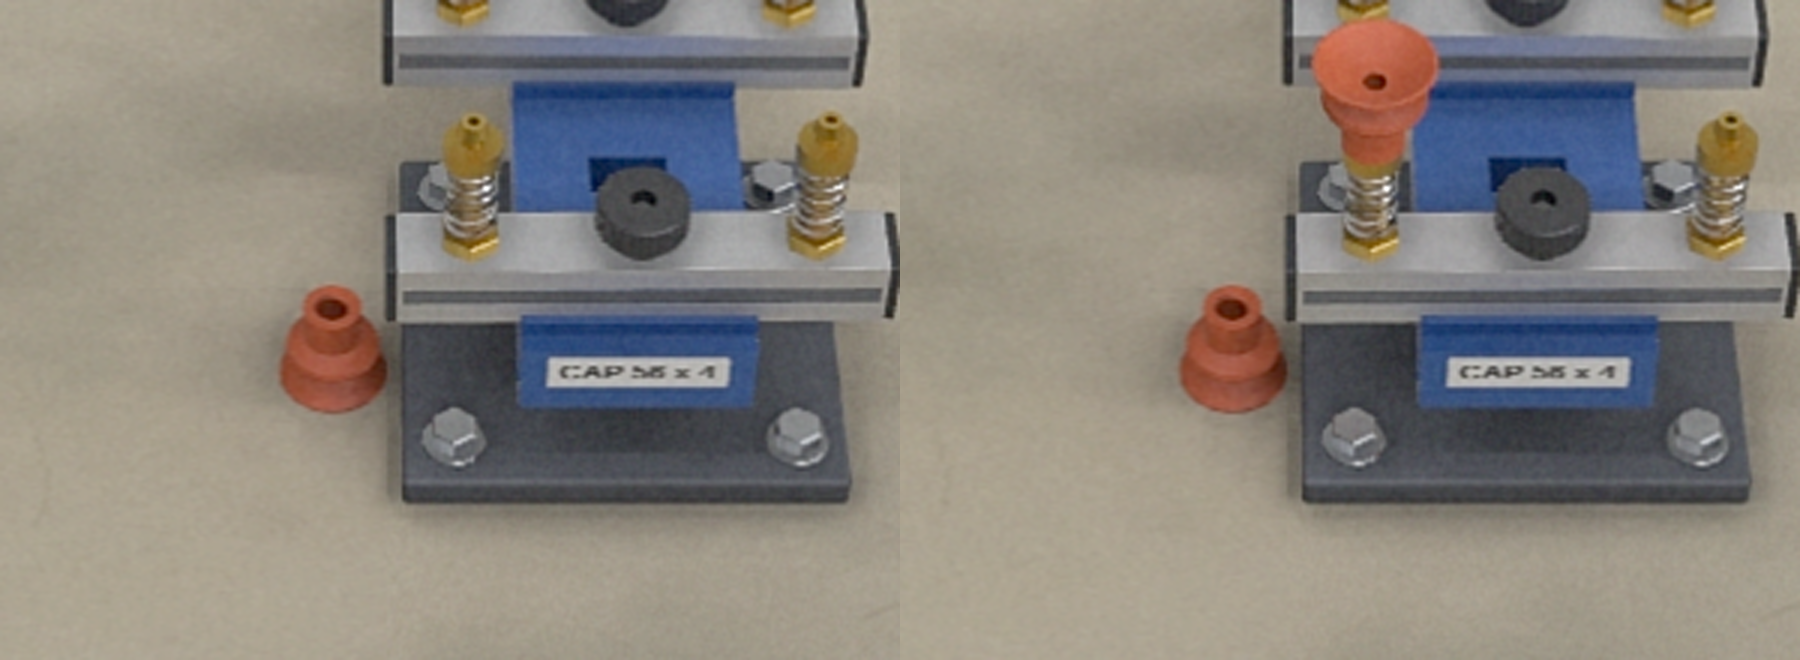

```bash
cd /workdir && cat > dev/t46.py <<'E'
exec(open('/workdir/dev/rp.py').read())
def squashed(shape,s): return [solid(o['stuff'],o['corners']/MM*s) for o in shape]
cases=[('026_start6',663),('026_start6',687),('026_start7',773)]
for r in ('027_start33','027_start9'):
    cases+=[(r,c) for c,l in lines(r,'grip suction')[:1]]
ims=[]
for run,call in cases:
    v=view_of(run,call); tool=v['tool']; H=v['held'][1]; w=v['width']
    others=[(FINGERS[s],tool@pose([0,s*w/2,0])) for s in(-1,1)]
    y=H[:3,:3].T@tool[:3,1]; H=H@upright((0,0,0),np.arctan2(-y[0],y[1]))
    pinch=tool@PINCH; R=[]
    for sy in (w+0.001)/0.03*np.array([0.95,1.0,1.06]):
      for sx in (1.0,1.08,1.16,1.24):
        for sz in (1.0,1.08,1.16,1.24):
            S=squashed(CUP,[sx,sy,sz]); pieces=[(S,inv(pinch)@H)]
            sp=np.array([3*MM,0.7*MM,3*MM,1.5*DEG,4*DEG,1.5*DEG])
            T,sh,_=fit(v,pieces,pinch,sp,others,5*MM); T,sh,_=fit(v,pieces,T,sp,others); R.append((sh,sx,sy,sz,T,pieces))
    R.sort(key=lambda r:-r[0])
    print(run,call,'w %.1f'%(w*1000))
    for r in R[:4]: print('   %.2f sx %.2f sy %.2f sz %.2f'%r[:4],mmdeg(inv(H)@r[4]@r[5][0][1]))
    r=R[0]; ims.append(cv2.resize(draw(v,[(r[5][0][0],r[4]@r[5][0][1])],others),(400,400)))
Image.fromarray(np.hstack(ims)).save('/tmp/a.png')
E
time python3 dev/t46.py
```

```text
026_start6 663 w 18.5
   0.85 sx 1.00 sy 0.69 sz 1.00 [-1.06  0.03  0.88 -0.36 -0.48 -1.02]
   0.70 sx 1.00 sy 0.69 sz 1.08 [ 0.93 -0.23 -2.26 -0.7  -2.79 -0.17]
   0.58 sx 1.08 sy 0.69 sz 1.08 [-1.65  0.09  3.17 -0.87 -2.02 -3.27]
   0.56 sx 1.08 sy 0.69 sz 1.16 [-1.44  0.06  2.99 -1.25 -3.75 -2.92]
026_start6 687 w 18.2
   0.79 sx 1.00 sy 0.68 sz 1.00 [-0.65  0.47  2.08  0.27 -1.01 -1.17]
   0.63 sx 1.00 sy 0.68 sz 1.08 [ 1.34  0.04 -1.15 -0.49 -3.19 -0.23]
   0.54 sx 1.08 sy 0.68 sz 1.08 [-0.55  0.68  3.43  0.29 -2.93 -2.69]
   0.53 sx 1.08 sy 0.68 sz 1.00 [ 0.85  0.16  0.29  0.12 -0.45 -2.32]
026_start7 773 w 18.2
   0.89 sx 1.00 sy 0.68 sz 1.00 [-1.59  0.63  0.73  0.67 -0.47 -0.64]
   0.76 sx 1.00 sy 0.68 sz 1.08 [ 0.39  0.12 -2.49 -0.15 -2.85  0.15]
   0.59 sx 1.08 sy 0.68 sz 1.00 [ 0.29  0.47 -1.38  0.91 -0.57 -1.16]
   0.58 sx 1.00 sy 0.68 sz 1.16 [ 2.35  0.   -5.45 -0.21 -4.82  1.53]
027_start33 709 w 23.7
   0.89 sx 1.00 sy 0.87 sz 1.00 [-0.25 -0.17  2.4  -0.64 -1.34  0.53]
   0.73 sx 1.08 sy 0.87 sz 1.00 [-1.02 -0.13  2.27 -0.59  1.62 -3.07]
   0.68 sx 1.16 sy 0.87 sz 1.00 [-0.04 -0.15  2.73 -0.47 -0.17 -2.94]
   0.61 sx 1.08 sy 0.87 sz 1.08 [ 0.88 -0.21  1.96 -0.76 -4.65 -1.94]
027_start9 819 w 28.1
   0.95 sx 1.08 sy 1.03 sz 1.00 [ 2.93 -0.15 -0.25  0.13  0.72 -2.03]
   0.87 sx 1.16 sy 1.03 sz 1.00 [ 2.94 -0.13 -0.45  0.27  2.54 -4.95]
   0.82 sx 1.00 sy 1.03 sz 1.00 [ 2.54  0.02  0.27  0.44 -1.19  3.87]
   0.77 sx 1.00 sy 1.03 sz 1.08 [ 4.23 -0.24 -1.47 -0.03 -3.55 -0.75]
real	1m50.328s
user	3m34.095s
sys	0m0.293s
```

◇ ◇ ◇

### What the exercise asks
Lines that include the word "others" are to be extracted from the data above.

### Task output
    others=[(FINGERS[s],tool@pose([0,s*w/2,0])) for s in(-1,1)]
            T,sh,_=fit(v,pieces,pinch,sp,others,5*MM); T,sh,_=fit(v,pieces,T,sp,others); R.append((sh,sx,sy,sz,T,pieces))
    r=R[0]; ims.append(cv2.resize(draw(v,[(r[5][0][0],r[4]@r[5][0][1])],others),(400,400)))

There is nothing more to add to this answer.